Coordinating Care Across the Continuum
A Panel Discussion on Transitions in Care
On Wednesday, September 15th, Rush University Medical Center’s Older Adult Programs hosted Chicago Bridge’s panel discussion about transitional care. Older adults face unique challenges when moving across care settings. The increased prevalence of chronic conditions, functional and cognitive limitations, polypharmacy, social isolation, and other factors make older adults particularly vulnerable to poor transitions. The results can be which can be dangerous and costly for older adults, their families, and the national health care system as a whole as one in five Medicare beneficiaries return to the hospital within thirty days of discharge. Event panelists offered practical methods for addressing this critical issue.
The speakers represented transitional care from multiple different perspectives:
• Michele Packard, Enhanced Discharge Planning Program Social Worker at Rush University Medical Center, opened the forum with a presentation about her work as a clinician in a hospital-based telephonic short-term care coordination model utilizing master’s prepared social workers as transitional care managers.
• Caroline Ryan, Manager of the Aging Resource Center at Adventist LaGrange Memorial Hospital, described her unique program which integrates a community-based agency into a hospital to minimize delay in services and ensure linkage into appropriate community resources post-discharge.
• Claudia Cook, Eldercare Consultant at LivHOME, Inc., shared information about the role of private geriatric care managers in supporting older adults across transitions between care settings, such as from hospital to home, from hospital to skilled nursing facility, and from skilled nursing facility to home.

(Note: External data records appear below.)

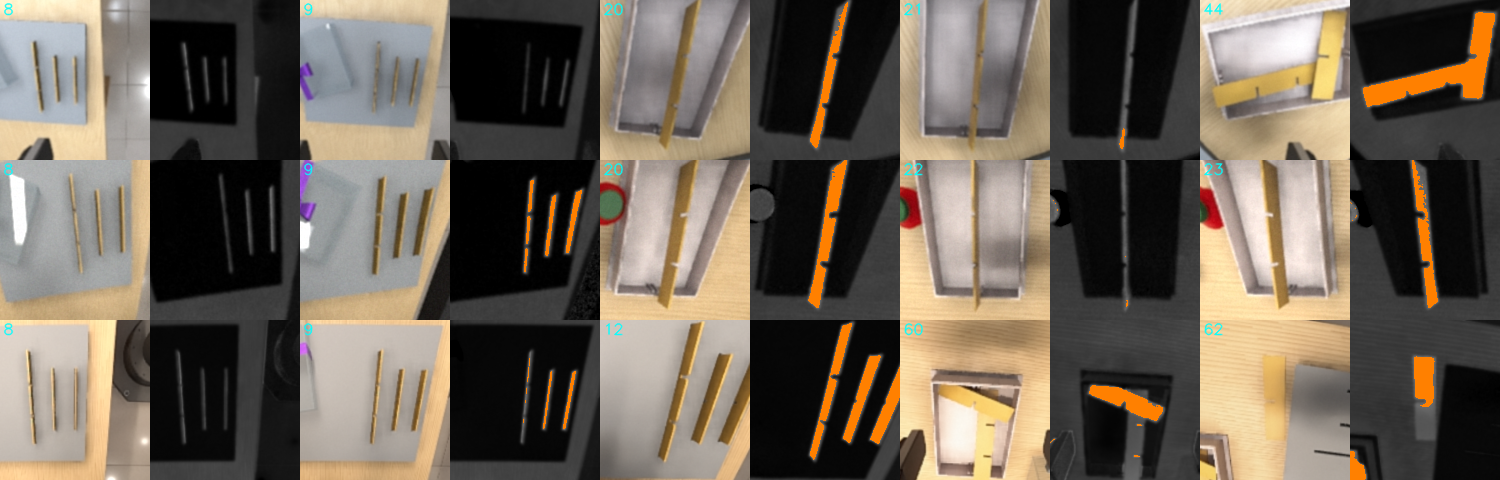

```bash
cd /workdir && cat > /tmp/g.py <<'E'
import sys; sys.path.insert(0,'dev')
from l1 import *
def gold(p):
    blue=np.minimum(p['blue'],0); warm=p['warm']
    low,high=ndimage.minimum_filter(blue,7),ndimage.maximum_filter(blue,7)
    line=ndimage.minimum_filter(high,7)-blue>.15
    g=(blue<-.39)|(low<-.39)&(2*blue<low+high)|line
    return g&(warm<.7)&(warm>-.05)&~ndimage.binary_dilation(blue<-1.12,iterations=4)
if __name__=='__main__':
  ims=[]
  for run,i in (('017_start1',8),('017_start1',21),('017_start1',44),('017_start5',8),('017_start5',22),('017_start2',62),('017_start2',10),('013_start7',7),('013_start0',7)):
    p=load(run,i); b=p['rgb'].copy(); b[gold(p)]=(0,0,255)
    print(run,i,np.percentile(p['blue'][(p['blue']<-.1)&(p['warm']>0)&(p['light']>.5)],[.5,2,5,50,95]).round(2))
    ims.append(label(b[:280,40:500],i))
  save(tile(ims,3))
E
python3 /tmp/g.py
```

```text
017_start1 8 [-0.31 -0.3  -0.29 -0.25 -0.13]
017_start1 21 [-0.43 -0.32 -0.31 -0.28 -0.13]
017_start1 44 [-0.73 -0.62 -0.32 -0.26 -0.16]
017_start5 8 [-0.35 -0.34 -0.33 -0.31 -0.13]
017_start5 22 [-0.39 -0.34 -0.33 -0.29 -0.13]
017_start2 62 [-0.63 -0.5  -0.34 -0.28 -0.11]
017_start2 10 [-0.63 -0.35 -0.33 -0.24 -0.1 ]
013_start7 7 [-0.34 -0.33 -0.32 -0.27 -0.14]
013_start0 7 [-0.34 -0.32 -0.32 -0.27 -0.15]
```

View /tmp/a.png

• Kristen Pavle, Policy Analyst with the Health and Medicine Policy Research Group, brought the audience up to date on current health care literature around transitions. She also educated the audience about efforts of the Illinois Transitional Care Consortium, a collaboration of community and hospital-based providers working to develop a transitional care model for the state of Illinois.
Presentations on each project were supplemented by a lively discussion with meeting attendees. All sixteen Bridge members present shared their professional and personal experiences with care transitions and swapped resources for supporting clients. The discussion also turned to the role of health care reform in bringing about change, particularly in relation to preparing for changes in Medicare reimbursement for readmissions within thirty days of a prior hospitalization.
Resources Available to Support Older Adults
Attendees were also encouraged to use resources available to support older adults across transitions, even if they do not work with a formal transitional care program. Such resources can be found online through organizations such as the National Transitions of Care Coalition, National Coalition on Care Coordination, and the United Hospital Fund’s Next Step in Care initiative. The Chicago Bridge is grateful for the opportunity to learn about this important topic from such passionate and knowledgeable colleagues.